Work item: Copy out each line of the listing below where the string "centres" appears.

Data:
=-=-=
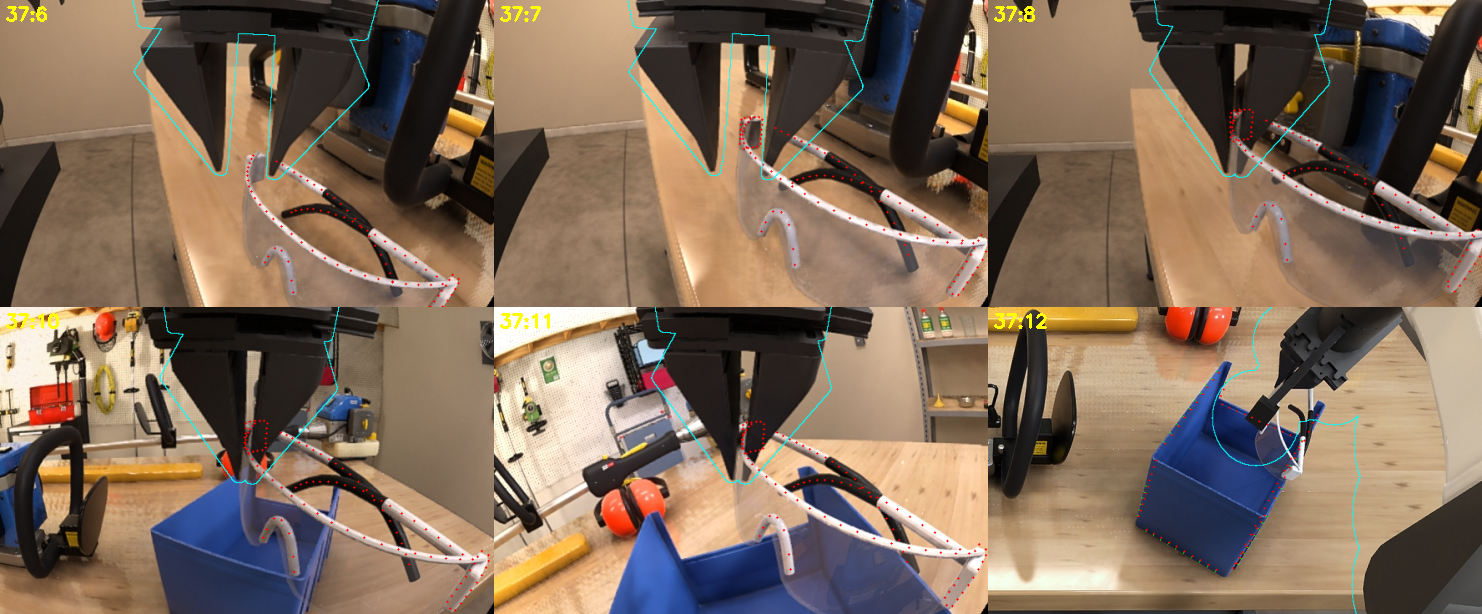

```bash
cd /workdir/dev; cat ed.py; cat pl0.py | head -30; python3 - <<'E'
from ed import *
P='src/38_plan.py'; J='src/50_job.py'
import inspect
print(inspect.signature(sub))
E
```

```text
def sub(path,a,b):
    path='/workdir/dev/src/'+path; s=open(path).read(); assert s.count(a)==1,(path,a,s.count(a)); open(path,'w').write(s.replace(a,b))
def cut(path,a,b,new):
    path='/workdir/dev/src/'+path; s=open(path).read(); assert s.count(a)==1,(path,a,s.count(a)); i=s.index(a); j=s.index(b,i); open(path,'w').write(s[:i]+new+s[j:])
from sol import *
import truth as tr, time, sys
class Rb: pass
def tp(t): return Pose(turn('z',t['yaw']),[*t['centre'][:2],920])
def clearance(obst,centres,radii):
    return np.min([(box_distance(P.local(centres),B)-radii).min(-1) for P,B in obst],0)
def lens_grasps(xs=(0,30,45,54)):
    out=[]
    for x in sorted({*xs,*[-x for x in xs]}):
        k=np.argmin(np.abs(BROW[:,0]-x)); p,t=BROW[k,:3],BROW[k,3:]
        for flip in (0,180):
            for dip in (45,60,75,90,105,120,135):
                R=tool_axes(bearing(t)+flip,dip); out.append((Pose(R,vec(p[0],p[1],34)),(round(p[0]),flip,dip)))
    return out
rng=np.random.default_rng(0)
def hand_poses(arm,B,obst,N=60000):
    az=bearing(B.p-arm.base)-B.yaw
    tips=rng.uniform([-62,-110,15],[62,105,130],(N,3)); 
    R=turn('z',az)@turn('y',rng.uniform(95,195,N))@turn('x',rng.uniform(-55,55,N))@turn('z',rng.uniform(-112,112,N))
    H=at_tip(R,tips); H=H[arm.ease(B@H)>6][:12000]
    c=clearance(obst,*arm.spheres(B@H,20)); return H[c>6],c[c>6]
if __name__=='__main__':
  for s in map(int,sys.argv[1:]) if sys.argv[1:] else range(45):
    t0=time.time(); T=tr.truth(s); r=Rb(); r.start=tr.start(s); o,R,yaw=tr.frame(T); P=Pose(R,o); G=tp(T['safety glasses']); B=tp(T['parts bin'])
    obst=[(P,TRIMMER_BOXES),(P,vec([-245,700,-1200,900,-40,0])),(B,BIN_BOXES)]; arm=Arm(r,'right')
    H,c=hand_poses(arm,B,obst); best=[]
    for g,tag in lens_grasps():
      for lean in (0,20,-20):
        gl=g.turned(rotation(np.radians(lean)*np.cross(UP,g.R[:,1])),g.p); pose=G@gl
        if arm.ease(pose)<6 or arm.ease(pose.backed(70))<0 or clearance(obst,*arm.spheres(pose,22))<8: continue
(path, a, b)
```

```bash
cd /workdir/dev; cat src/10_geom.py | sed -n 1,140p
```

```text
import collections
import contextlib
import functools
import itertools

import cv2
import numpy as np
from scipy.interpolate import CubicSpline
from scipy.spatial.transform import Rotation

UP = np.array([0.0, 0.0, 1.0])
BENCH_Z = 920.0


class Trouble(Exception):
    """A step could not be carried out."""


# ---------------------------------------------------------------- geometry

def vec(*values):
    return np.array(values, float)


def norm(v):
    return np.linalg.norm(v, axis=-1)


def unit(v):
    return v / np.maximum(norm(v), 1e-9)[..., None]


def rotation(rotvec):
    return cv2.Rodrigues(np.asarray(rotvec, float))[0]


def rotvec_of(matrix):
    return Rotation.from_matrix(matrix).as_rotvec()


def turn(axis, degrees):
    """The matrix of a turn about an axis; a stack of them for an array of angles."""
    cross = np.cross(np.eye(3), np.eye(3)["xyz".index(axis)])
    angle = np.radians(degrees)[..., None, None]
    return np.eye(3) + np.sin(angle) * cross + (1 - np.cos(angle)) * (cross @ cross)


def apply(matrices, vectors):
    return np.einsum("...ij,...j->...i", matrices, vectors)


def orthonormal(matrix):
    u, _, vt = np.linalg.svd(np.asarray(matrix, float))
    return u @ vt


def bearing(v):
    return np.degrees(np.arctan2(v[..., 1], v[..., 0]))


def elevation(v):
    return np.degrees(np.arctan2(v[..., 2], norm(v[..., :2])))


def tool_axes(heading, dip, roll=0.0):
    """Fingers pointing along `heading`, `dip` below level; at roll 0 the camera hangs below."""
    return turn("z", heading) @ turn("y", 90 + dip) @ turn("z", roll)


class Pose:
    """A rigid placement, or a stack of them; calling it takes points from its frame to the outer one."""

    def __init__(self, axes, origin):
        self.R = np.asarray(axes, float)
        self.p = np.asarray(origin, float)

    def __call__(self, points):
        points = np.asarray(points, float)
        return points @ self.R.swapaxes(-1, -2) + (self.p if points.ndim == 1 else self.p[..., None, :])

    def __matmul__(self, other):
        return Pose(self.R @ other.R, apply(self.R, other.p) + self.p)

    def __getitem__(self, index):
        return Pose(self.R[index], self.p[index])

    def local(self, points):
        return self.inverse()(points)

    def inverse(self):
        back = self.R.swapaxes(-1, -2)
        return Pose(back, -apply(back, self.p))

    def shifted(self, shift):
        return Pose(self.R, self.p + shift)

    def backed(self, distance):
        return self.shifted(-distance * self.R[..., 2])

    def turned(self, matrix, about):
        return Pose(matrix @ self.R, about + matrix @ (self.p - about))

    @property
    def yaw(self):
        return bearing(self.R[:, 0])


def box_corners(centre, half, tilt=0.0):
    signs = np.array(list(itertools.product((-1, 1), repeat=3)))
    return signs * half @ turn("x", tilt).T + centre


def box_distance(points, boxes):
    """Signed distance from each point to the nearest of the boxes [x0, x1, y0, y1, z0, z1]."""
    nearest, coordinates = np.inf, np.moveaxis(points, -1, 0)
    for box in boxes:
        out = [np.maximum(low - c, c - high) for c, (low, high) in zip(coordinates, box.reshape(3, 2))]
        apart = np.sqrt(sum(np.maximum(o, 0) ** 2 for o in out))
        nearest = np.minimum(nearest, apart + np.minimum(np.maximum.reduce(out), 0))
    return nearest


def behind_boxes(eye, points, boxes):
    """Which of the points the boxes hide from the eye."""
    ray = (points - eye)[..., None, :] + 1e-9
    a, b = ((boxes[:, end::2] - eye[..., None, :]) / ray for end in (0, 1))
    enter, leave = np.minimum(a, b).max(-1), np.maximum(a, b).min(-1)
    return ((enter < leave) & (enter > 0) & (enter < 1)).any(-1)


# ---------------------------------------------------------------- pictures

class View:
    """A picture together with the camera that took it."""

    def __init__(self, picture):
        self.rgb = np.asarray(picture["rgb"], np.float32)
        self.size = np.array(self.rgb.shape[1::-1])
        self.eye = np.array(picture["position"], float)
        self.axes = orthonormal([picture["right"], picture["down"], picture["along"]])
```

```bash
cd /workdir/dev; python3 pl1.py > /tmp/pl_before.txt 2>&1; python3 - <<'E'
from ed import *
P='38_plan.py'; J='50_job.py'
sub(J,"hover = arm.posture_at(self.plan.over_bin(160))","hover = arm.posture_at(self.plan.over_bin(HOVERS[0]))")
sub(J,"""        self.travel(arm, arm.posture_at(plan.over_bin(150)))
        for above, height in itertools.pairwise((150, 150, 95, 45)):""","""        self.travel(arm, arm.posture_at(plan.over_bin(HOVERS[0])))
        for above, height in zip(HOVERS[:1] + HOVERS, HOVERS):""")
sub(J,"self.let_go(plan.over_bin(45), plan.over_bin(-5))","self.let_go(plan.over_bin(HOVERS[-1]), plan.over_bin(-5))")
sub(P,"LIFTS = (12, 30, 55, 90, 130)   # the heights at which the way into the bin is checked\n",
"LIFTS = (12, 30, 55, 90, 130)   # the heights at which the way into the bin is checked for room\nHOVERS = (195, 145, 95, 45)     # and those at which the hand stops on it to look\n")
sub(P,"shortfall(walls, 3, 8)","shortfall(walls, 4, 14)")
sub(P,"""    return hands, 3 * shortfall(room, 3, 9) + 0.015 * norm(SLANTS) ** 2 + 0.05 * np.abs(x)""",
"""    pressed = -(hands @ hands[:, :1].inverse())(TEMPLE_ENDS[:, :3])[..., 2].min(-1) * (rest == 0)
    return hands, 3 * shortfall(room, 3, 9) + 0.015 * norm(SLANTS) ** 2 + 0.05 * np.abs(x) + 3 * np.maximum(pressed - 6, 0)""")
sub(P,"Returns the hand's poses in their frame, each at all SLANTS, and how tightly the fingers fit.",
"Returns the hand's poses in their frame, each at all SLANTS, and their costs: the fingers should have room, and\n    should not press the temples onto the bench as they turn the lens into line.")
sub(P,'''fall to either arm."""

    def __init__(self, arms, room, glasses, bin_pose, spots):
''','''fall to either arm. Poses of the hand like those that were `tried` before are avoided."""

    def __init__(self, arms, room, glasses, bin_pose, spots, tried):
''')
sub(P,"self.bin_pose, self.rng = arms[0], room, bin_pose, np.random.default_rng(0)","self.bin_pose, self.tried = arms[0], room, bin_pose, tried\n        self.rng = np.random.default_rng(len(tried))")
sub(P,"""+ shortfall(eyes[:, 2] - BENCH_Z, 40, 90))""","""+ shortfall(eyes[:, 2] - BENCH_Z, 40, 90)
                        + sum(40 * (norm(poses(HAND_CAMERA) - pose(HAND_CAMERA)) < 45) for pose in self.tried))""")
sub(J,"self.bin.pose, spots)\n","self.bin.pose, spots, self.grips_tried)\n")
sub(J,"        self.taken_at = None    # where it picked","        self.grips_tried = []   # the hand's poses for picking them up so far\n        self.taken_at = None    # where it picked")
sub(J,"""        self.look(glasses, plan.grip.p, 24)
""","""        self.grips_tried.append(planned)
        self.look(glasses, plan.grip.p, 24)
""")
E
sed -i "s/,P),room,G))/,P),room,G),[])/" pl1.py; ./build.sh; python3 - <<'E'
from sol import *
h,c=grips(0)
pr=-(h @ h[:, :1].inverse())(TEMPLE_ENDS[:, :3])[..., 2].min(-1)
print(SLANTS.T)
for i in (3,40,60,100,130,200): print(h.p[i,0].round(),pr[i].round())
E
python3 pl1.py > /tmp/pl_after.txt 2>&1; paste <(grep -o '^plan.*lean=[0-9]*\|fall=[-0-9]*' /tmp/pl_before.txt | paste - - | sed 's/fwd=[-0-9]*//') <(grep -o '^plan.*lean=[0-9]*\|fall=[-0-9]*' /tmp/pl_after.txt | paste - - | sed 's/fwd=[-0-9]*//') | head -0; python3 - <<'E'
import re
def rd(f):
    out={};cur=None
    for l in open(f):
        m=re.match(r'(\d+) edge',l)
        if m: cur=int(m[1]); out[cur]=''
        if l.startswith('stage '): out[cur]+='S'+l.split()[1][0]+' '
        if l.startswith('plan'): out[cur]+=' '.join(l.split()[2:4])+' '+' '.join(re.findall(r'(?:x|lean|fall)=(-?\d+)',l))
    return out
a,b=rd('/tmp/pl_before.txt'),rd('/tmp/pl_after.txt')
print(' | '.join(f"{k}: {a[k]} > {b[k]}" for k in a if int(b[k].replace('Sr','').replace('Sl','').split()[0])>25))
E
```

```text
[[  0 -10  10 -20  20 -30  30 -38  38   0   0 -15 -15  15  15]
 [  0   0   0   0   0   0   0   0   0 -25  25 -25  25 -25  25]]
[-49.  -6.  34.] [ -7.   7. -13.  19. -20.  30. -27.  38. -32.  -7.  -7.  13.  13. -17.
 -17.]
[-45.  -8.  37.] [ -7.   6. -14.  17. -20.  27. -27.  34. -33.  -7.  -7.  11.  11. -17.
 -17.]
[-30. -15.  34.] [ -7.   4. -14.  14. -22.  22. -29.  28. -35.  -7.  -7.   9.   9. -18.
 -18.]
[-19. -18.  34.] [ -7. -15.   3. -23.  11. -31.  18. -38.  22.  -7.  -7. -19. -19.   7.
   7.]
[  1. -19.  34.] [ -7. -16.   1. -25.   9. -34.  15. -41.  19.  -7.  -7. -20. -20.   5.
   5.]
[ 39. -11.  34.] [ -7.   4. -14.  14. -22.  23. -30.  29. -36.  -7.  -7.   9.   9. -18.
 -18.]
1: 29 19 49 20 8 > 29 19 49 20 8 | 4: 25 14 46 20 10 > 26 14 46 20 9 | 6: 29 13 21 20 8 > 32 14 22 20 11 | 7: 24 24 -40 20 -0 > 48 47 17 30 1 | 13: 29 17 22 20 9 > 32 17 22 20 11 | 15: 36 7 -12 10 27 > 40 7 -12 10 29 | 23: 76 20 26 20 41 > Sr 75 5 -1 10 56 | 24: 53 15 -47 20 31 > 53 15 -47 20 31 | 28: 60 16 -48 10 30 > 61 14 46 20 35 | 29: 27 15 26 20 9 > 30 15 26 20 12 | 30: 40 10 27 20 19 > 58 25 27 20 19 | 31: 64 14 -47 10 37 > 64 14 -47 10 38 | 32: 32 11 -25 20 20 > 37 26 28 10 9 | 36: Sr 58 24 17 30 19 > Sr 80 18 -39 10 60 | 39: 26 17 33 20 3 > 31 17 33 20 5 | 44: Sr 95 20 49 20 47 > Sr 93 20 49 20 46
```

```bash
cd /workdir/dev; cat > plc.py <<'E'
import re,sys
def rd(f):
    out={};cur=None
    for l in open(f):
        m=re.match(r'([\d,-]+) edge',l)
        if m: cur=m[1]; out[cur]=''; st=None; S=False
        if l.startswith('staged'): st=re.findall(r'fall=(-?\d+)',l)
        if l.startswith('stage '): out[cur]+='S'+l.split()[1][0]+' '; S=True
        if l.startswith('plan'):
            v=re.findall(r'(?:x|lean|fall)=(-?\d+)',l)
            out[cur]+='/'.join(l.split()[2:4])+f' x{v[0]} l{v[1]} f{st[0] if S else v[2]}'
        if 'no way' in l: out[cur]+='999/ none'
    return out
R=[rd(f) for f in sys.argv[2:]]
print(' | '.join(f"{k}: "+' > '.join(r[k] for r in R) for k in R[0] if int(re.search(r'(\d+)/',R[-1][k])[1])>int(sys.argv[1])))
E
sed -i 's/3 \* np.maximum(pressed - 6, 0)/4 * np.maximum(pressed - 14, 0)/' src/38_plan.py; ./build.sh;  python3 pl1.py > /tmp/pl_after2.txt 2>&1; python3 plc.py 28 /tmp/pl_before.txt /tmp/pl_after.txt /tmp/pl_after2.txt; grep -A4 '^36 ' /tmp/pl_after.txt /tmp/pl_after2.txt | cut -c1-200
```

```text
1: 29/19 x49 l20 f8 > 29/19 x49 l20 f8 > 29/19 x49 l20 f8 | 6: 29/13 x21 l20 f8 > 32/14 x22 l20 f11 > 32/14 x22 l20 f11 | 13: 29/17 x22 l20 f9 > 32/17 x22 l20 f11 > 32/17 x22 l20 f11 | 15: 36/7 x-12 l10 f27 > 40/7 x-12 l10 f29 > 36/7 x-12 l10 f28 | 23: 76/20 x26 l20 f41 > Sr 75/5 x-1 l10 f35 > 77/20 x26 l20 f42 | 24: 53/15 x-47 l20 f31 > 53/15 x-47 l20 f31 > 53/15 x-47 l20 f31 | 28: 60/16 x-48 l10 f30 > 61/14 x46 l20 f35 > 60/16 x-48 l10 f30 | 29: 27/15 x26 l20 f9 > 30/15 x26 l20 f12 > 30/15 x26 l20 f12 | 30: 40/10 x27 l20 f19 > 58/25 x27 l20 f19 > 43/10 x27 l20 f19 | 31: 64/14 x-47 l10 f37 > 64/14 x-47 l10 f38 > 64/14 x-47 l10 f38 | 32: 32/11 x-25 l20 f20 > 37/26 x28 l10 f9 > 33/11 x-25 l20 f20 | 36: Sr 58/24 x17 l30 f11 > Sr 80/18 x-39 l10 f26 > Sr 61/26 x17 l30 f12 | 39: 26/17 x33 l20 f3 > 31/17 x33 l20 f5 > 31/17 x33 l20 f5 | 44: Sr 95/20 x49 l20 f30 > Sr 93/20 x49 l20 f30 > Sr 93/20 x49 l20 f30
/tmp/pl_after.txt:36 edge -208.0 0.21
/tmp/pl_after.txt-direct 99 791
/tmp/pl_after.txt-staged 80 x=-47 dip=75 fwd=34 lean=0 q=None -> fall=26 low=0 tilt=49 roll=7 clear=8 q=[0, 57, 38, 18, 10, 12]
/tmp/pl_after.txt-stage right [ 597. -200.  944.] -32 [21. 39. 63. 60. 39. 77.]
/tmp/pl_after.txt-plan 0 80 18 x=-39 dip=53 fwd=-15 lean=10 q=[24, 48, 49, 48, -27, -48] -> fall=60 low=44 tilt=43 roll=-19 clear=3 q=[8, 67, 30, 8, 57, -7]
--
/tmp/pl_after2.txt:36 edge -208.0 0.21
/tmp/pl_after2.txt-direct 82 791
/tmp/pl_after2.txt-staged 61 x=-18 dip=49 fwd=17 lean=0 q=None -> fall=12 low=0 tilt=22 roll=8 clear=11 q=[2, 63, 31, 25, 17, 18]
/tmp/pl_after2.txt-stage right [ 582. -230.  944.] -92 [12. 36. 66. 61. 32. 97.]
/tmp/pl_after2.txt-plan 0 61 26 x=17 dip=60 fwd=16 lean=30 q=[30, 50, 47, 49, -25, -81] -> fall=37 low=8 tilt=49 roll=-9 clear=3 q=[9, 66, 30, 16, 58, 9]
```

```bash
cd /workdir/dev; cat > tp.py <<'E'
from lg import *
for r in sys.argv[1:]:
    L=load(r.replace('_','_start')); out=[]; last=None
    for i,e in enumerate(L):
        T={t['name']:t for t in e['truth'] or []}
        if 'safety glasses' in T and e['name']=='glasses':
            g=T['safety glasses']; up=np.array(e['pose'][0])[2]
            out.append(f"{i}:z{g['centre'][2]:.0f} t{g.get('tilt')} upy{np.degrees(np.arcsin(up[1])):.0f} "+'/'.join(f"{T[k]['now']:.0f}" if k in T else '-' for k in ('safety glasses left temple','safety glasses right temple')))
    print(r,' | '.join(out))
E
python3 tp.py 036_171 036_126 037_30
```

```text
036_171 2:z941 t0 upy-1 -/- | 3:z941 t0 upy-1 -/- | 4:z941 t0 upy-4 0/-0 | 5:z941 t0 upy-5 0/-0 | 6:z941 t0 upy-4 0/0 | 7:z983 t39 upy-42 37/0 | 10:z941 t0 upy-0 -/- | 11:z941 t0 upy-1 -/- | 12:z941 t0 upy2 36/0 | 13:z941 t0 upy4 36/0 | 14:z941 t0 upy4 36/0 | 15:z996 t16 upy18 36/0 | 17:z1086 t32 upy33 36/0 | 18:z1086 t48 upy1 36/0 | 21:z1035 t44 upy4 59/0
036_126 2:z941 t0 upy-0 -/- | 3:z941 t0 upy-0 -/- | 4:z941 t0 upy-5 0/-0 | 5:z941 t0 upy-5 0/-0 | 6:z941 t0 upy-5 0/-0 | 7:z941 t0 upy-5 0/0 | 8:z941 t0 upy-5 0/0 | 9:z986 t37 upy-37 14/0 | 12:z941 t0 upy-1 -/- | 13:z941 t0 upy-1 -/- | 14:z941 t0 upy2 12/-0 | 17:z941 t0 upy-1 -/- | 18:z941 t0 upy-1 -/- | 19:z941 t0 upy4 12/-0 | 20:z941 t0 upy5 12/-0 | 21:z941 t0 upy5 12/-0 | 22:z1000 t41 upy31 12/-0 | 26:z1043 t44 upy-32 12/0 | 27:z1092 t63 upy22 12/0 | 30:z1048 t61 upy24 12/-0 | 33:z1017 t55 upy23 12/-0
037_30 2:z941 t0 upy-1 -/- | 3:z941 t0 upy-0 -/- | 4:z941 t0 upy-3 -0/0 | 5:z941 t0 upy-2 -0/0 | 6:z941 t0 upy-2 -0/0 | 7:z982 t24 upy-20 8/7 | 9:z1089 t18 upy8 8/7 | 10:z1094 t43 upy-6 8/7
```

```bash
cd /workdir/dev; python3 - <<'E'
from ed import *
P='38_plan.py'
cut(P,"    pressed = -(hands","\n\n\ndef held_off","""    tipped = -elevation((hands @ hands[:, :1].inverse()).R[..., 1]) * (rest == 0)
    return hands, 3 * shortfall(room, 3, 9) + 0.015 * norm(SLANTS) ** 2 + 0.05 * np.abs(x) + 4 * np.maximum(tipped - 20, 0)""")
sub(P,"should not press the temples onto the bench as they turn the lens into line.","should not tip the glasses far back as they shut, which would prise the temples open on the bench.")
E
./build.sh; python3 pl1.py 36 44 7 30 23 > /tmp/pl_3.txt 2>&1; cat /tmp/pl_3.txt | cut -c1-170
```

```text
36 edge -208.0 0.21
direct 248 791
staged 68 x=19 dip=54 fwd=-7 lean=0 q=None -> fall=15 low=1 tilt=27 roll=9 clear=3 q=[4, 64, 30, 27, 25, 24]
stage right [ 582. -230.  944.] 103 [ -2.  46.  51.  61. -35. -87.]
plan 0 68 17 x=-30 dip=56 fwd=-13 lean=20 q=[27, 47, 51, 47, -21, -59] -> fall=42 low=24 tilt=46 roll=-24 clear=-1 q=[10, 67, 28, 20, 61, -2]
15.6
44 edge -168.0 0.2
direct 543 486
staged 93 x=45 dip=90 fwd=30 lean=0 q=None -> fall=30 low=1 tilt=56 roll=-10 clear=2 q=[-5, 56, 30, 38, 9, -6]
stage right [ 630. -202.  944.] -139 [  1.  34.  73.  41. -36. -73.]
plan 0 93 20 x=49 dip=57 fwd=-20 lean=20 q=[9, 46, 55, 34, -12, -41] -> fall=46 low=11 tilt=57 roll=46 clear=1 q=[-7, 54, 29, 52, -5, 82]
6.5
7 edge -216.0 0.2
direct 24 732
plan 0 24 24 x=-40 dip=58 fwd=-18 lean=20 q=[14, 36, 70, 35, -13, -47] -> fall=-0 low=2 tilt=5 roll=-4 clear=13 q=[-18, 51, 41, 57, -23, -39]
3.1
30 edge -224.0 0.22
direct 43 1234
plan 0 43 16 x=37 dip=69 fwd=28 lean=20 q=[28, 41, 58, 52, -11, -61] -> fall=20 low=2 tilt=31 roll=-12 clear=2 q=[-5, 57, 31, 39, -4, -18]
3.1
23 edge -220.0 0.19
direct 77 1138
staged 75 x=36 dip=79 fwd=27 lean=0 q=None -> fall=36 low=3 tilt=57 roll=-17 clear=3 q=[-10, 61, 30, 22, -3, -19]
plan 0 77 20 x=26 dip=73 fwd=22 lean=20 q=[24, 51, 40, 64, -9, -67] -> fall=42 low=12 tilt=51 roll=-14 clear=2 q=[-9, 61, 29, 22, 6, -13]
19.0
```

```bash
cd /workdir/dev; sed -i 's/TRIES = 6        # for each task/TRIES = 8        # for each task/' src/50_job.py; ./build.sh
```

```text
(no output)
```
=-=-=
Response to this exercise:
def clearance(obst,centres,radii):
    return np.min([(box_distance(P.local(centres),B)-radii).min(-1) for P,B in obst],0)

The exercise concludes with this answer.